“Áureo”- La Aurora Gallery (Murcia)

DREAMS OF STONE


The magnitude of an artistic work should not be measured by its physical dimensions, but by its power to disturb us. That is why it is not paradoxical to say that Carmen Baena’s sculptures -whose base is no greater than, say, a chessboard- are magnificent. They are magnificent because you can walk through their stone deserts and feel the wind hit you in the temples and experience a kind of vertigo before the loneliness and insignificance of the human soul in the middle of the indifferent universe.

That’s what I felt when I looked out at her landscapes. Carmen Baena has managed to make me forget for a moment that I am seeing a piece of Thassos marble – chiseled by herself with aiming blows – or a thyme bush collected in the Pila mountain range. No, what I have seen has been different. Now I remember it well… Transformed into a tiny insect, he saw the branches of a tree shake in the middle of a stark landscape, moulded by the forces of erosion. It was getting dark. I looked up at the sky and felt cold. I wanted to scream.

The stone was alive. Marble dunes. Waves of stone. The sacred mountains had to be climbed. Ayers Rock. Athos. Kilimanjaro. Fujiyama. I no longer knew who he was. He was delirious. It was because of the brightness, the brilliance of that gold… It was not the gold of twilight nor the gold of autumn. Nor was it the precious metal that drags men to greed. No. It was another kind of gold. It was sacred gold, the gold of the ancients, a telluric gold that arose like a tumor from the bowels of the earth and could not be touched without being infected by its beauty.

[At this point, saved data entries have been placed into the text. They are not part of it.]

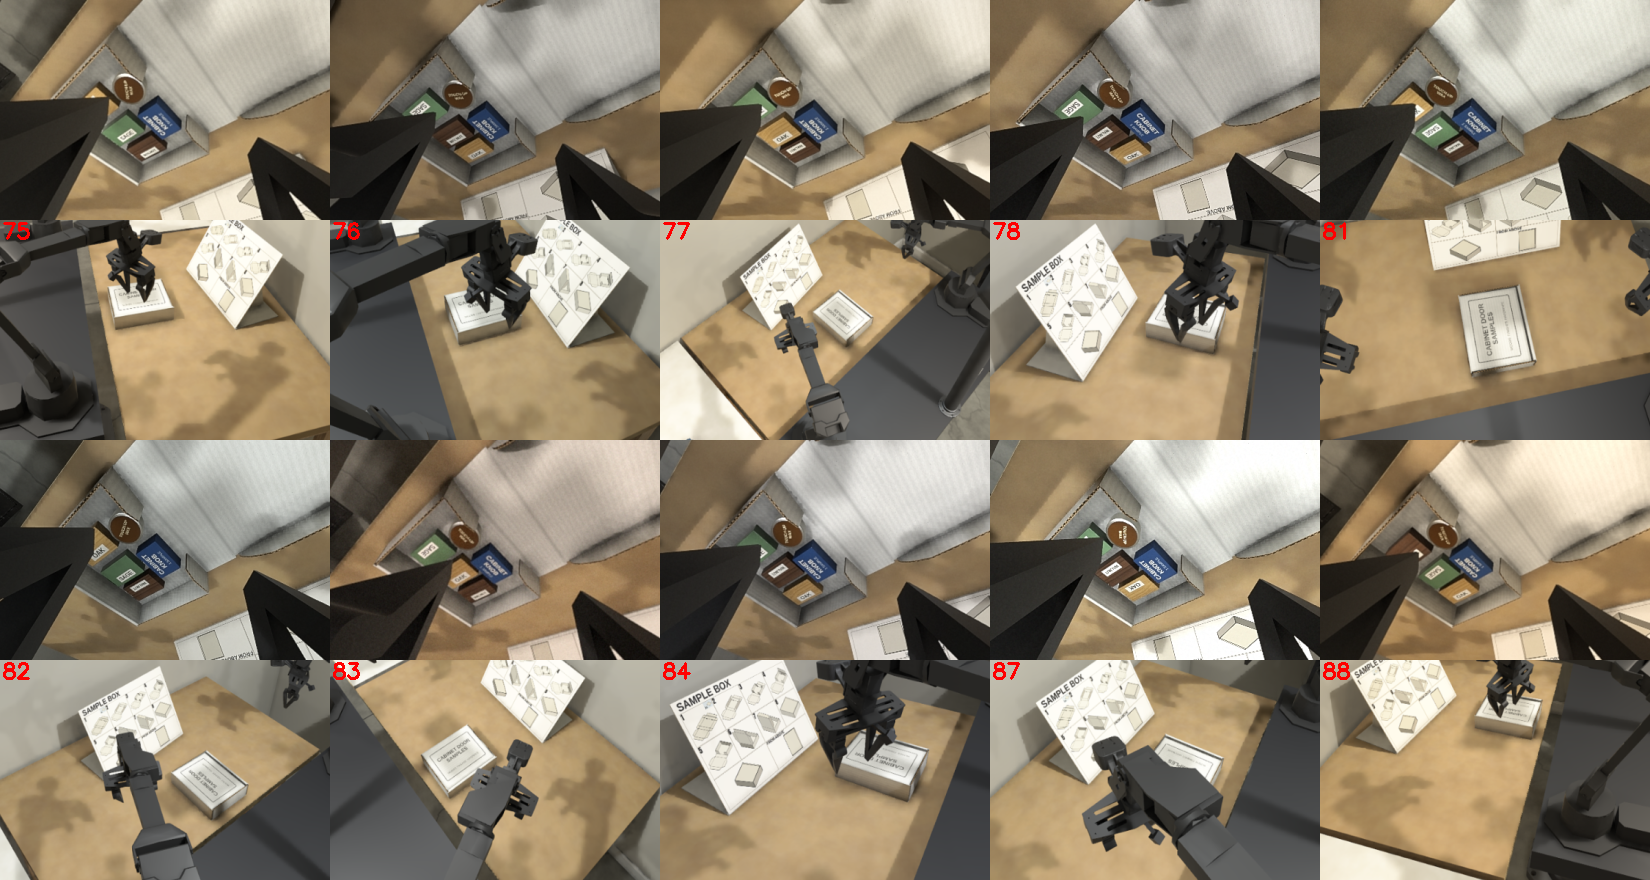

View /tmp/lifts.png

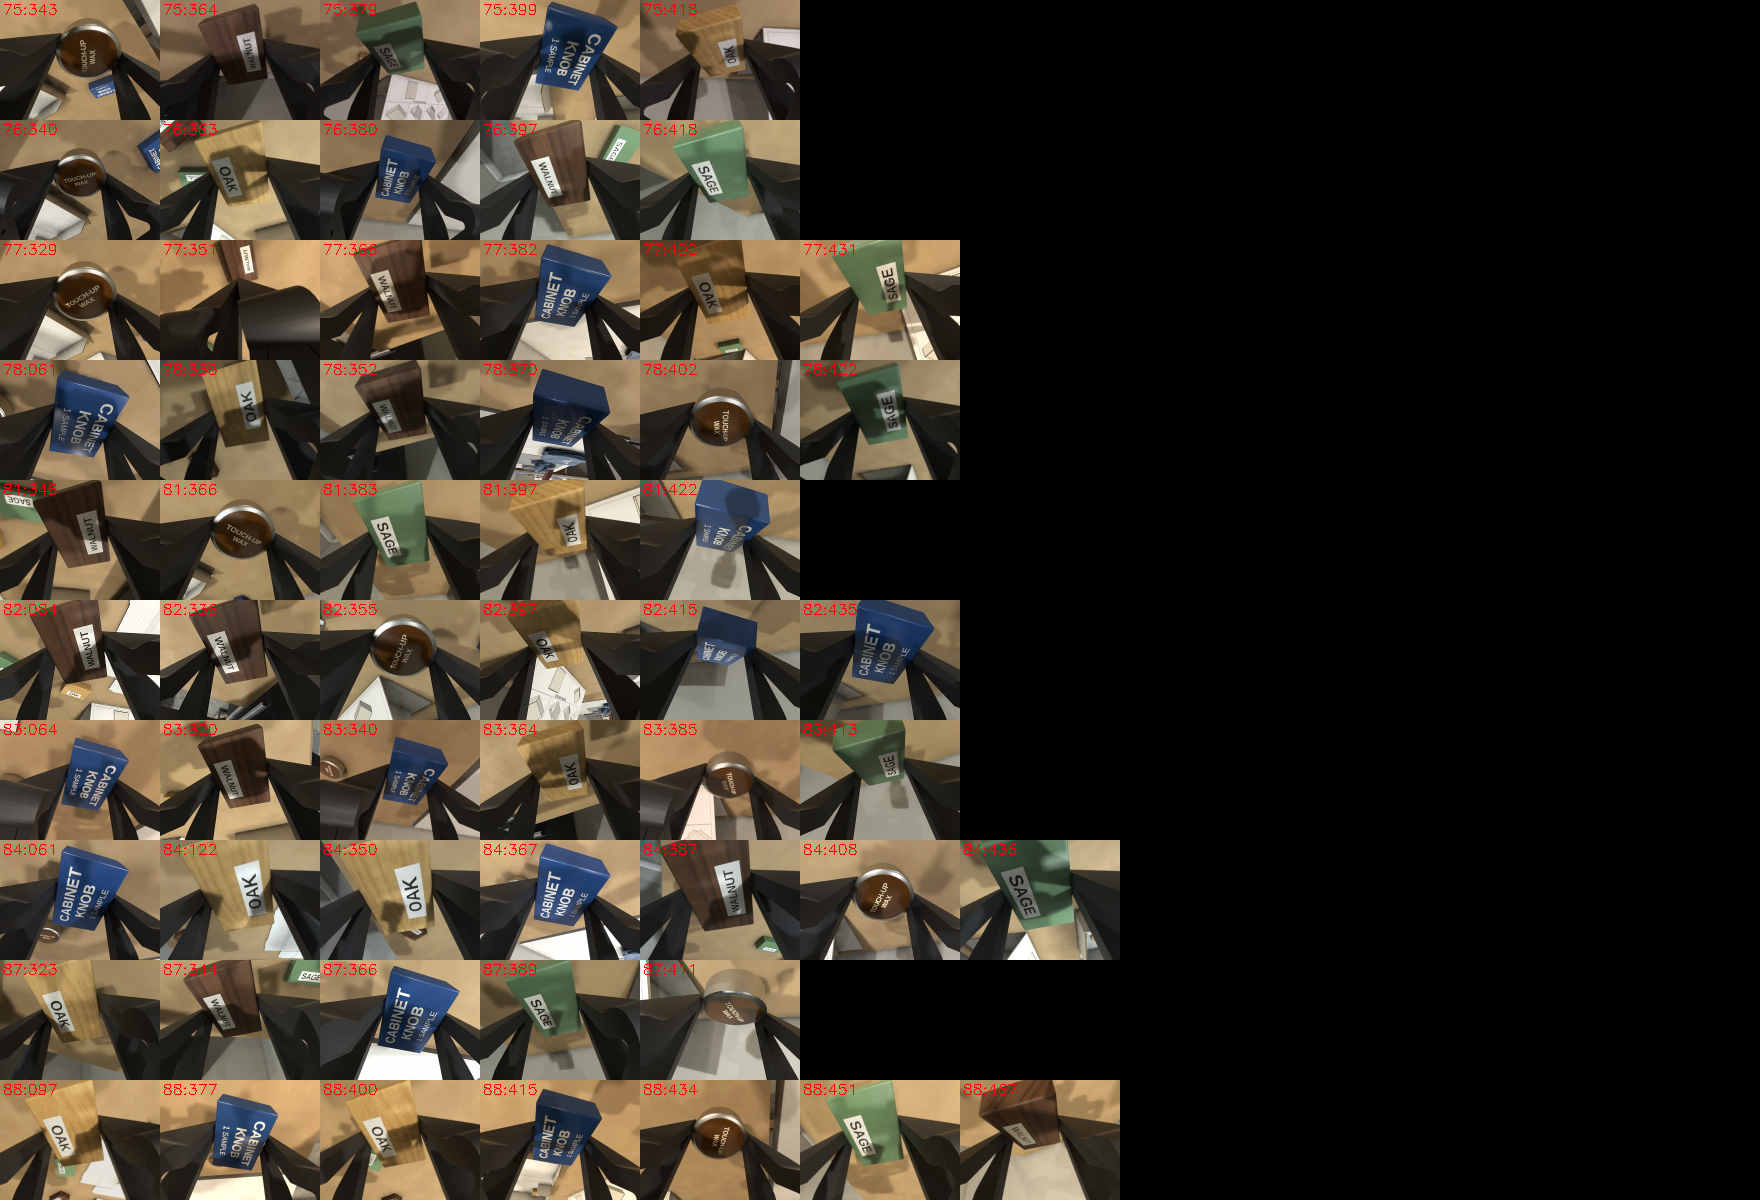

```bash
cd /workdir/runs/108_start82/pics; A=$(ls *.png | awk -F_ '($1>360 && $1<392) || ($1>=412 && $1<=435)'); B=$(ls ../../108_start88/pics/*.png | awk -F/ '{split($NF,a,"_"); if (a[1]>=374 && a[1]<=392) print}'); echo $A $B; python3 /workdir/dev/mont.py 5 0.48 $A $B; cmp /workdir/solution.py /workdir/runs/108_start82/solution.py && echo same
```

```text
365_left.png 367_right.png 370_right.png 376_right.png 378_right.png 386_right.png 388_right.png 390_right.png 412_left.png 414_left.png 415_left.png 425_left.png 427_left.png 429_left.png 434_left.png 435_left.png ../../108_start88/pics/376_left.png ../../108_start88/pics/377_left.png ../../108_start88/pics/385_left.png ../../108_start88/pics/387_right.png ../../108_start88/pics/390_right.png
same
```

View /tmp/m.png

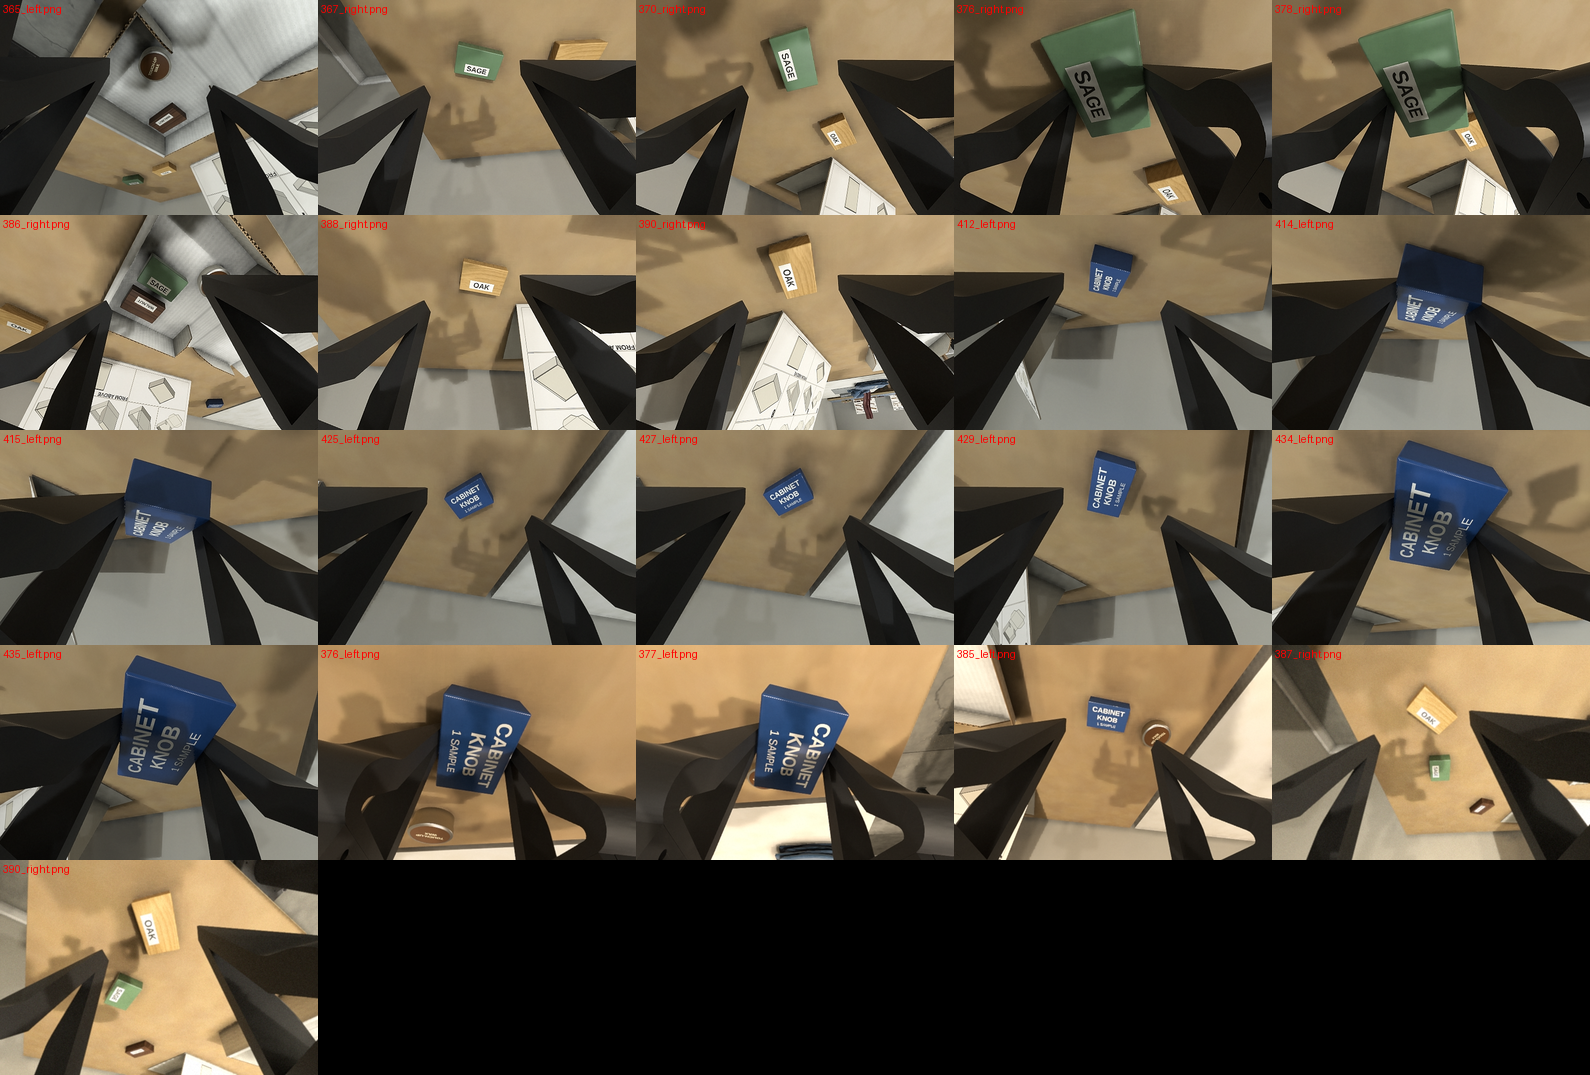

I sailed through seas of stone. I discovered symbols of lost civilizations and I looked out at chasms that had no bottom. There were temples dug into the rock. I climbed the high peaks where the wind was so strong that it knocked you down. I didn’t know what I was looking for. And, if he knew, he had already forgotten. Maybe I was fleeing from something. From myself. From fear. Fear of being nothing. I don’t know if the answer was in the gold. It glowed so strongly that it blinded me. This time I managed to scream. I woke up. You asked what was wrong with me.